FARC, Do Us All a Favor

By: Daniel Nardini

Lawndale News Chicago's Bilingual Newspaper - CommentaryRecently, the Revolutionary Armed Forces of Colombia (FARC in Spanish) has announced that they will no longer use kidnapping as a weapon against the Colombian government or against the Colombian civilian population. This announcement was made as the practice has generated so much negative publicity over the years that most Colombians have turned against the FARC for its kidnapping and violent armed acts. Of course, the FARC has not renounced its use of armed conflict nor its part in the illicit cocaine drug trade. Giving up one evil only to keep the others makes its announcement ring kind of hollow. To this I say to the FARC, “why don’t you just lay down your arms and simply end the Colombian civil war?”

Why not end 50 years of armed conflict that you have been responsible for? This conflict has killed an estimated 200,000 people, and because of you it still goes on. Why not give up your involvement in the illicit cocaine drug trade? Behind the Mexican drug cartels, you are the second major reason why the cocaine trade is doing well. Not only are you guilty of the illicit drug trade, but you forcefully extend it into neighboring countries against the will of the people and governments. On top of all this, you bomb cities and machine gun down innocent people. You are guilty of taking peoples’ land and destroying farms, and you are guilty of burning tracts of arable land of villages whose people simply do not agree with your insane ideology.
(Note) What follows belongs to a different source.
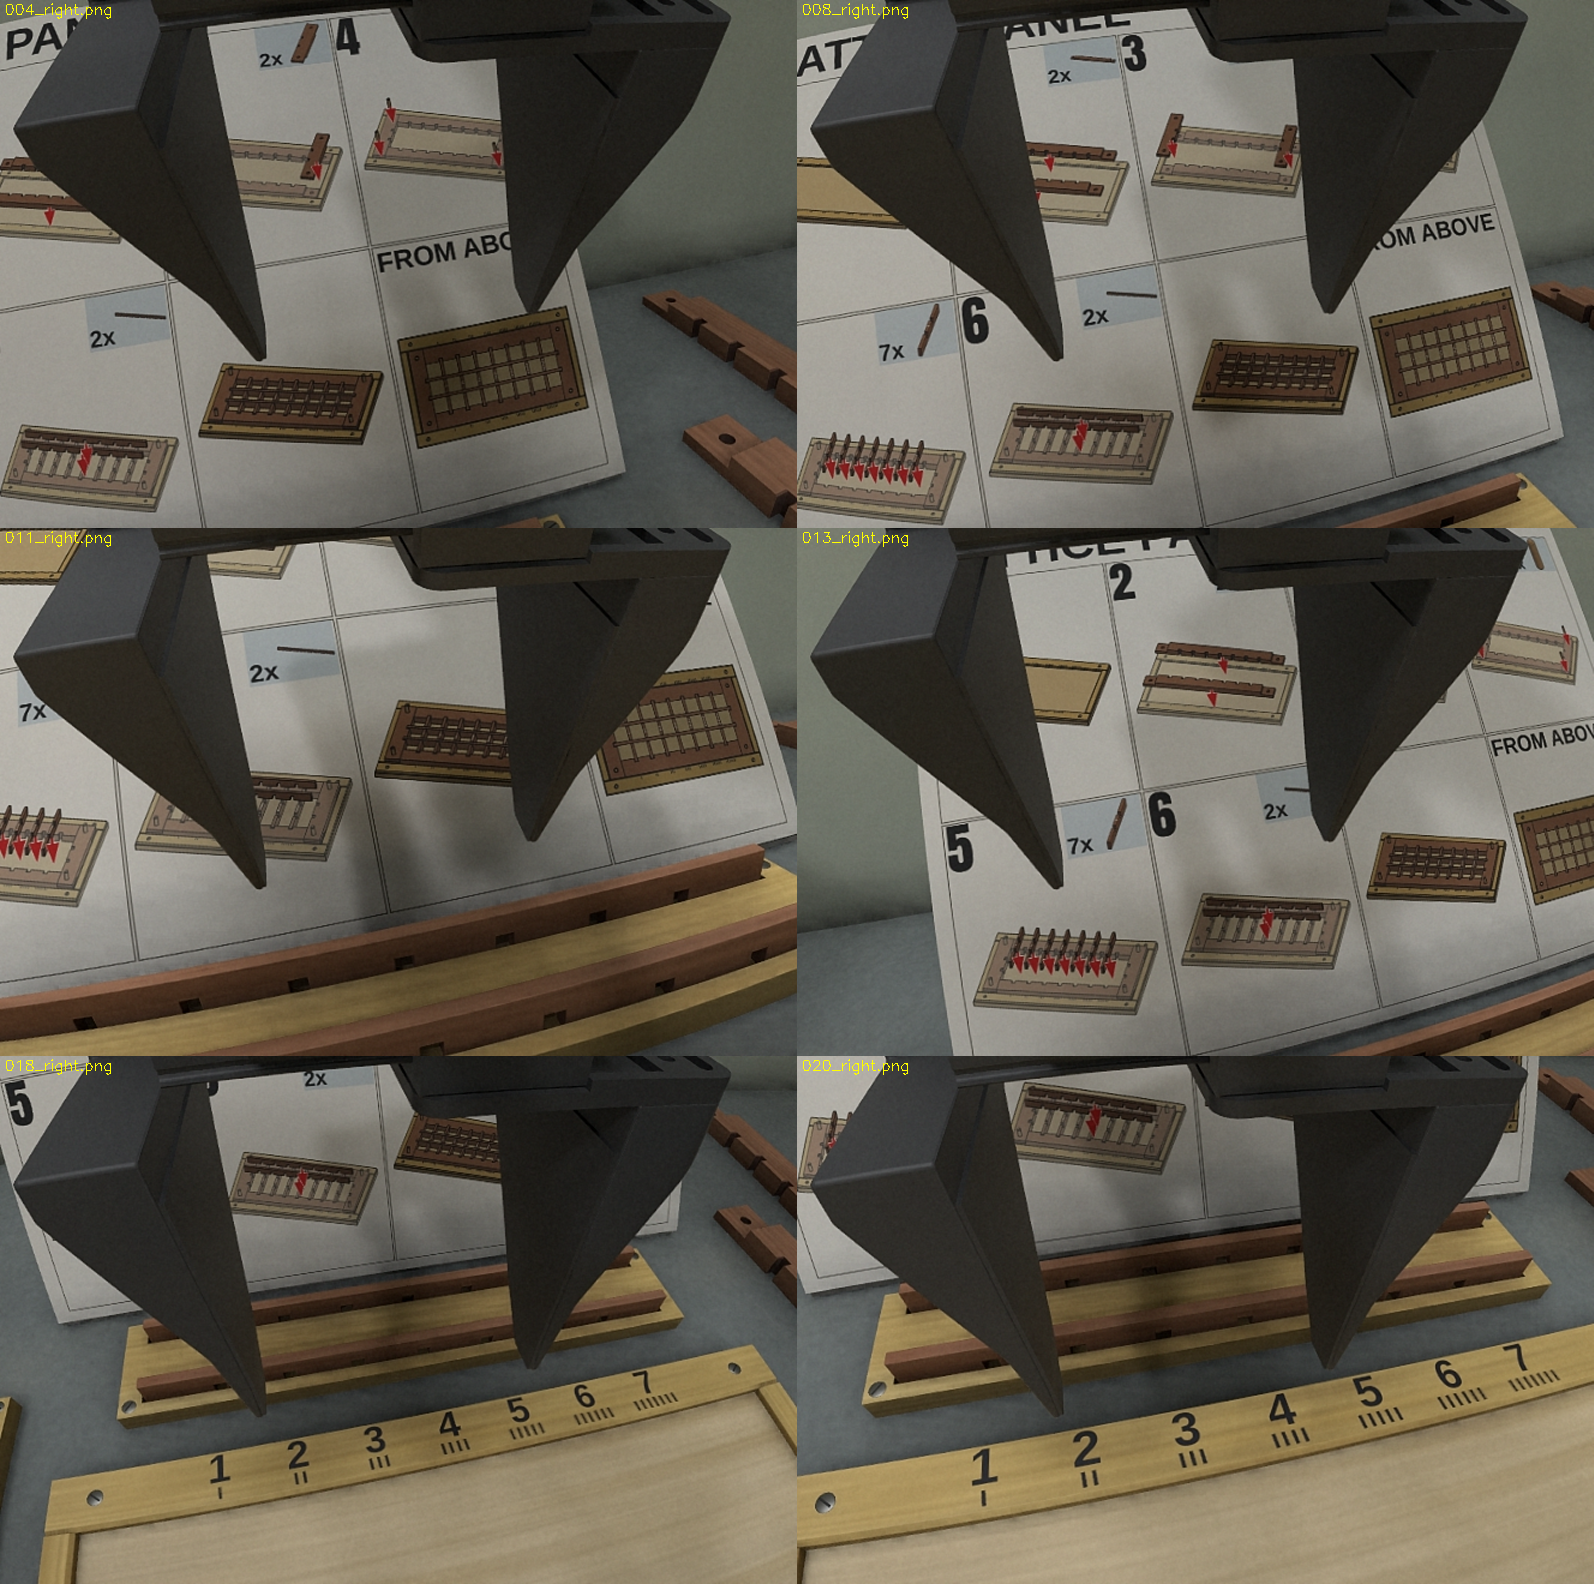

You are guilty of genocide against the native Indians, and are guilty of killing innocent foreign residents in order to drive away business and investments from Colombia. In short, you are guilty of crimes against humanity a thousand times over. FARC, do us all a favor and disappear tomorrow!

I seriously doubt that the leopard will change its spots. Fine, they say they are giving up one tool in their arsenal of terror. However, they have not given up anything else, and it seems doubtful that the FARC will do the Colombian a favor and turn in their weapons and try and work through a legal process to help their country. The FARC still seems committed to bringing about a revolution and they will use revolutionary terror to achieve this. Given their track record, how credible are these people?